Acho que aprendi, ainda criança, a captar do sol esse milagre de renovação. Doentinho, passava à noite em claro, sem conseguir respirar direito e, ao nascer do dia, recuperava as forças. Com alívio, minha mãe dizia:
“-Agradeçamos por mais um dia”.
Para quem tem problemas nos pulmões, o dia é sempre melhor que à noite. A frieza noturna desperta os chiados no peito, que se tornam mais audíveis. Uma sinfonia nada agradável para quem vive ou cuida.
Sem poder fazer esforços, só restava-me a companhia do papel e do lápis. Eram mais confortáveis e agradáveis do que os carrinhos que tinham de parar logo após a partida, por falta de combustível em mim.
“- Graças a Deus e a mãe preta, amorosa e sábia, sarou”. Assim dizia minha mãe a todos que se surpreendiam com minha recuperação. Meu pai complementava, adicionando seu cuidado, sua dedicação e seu amor. E ela sorria, feliz com o reconhecimento.
Deus olhava-me e cobria-me de bênçãos. Mãe preta fazia remédios naturais e orava, cobrindo-me de proteção e produzindo saúde. E minha mãe colocava-me no colo, cantava e contava histórias para me acalmar, cobrindo-me de luz e de esperança. Os três, juntamente com meu pai, cobriam-me de amor.
Ele nada fazia até me ver melhorar. Fazia um pouco de tudo. Procurava as ervas que mãe preta precisava. Comprava livros para minha mãe ler.

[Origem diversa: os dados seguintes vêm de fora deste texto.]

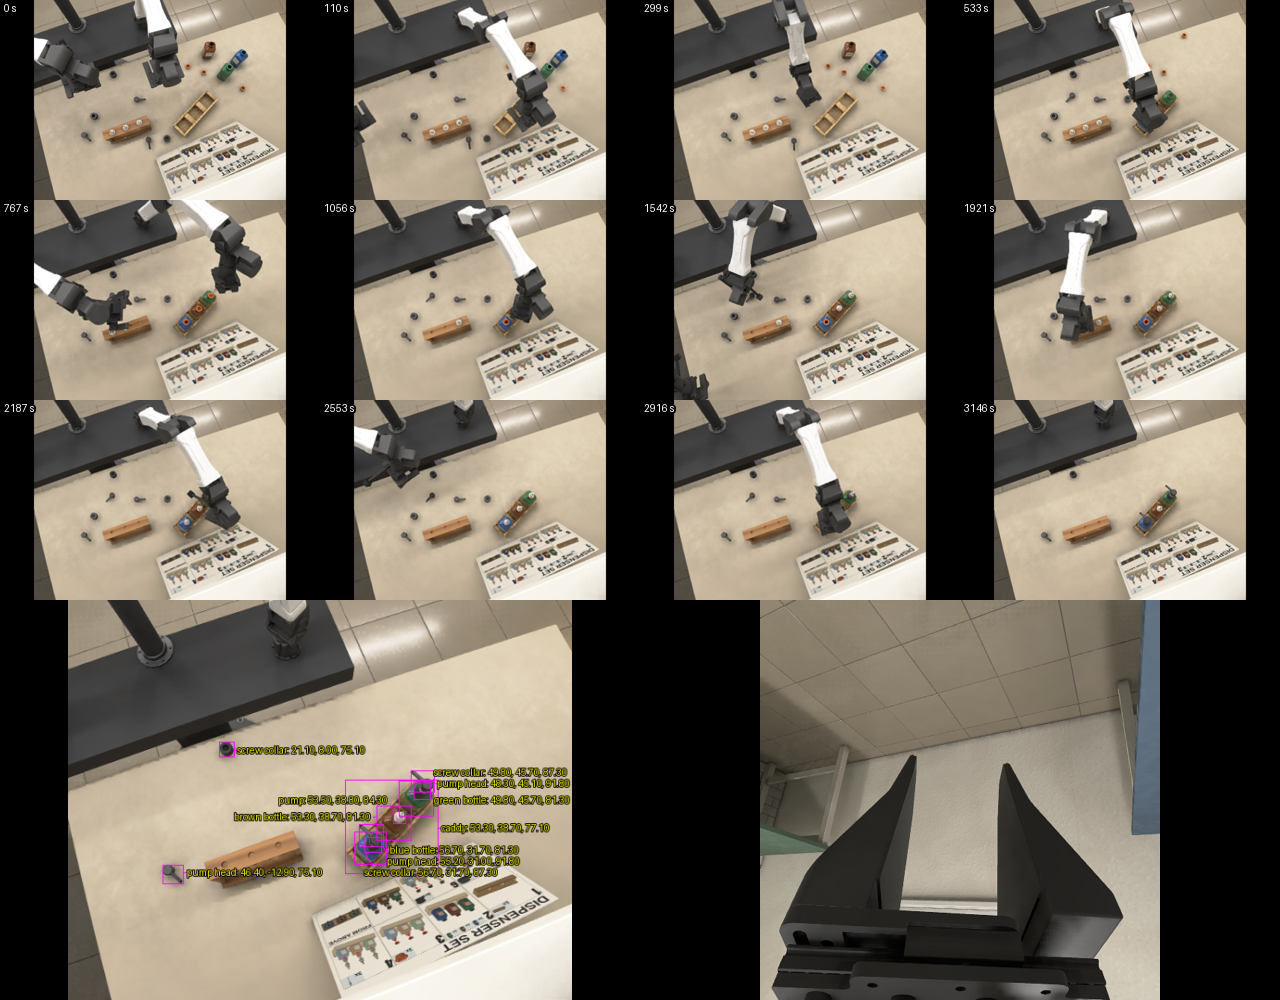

Passava hora em frente ao Cristo a orar para o Pai e para o Filho.
O amanhecer reforça o amor em mim, ao lembrar–me destas belas criaturas, ao pé da minha cama, a comemorar pelo meu despertar a cada dia que recomeçava.
Levei esta lembrança registrada em meu coração. E a acionava, a cada novo dia que surgia, após uma noite tenebrosa de pensamentos confusos em busca de soluções para enfrentamentos dos problemas.
Por aqui, passei por tudo isso. No começo da vida após a morte, sem a luz do conhecimento, tudo é escuridão. Em alguns lugares, nem mesmo é possível ver e identificar o dia.
Banhados pelos horrores da culpa e do medo, sem acreditar na continuação da vida, só vivencia-se a frieza da noite. Cegos, martirizados por si mesmo, desconhece-se a possibilidade de saída e permanece-se preso ao abismo do desespero.
Foram longas noites, sem dia. E foi somente quando acessei as lembranças descritas acima, que pude enxergar a luz. Neste momento, senti dentro de mim que existia saída. Então, levantei os olhos para o alto e orei.
A luz foi crescendo, crescendo tanto que ofuscou minha visão. Num primeiro instante, acreditei que o incomodo com a intensidade do clarão, me fez ter alucinações.
Vi homens luminosos ao meu redor. Sorriam, acalentavam-me como as minhas mães e meu pai. Cantei, delirante, a canção que minha mãe cantava para mi e me vi flutuar.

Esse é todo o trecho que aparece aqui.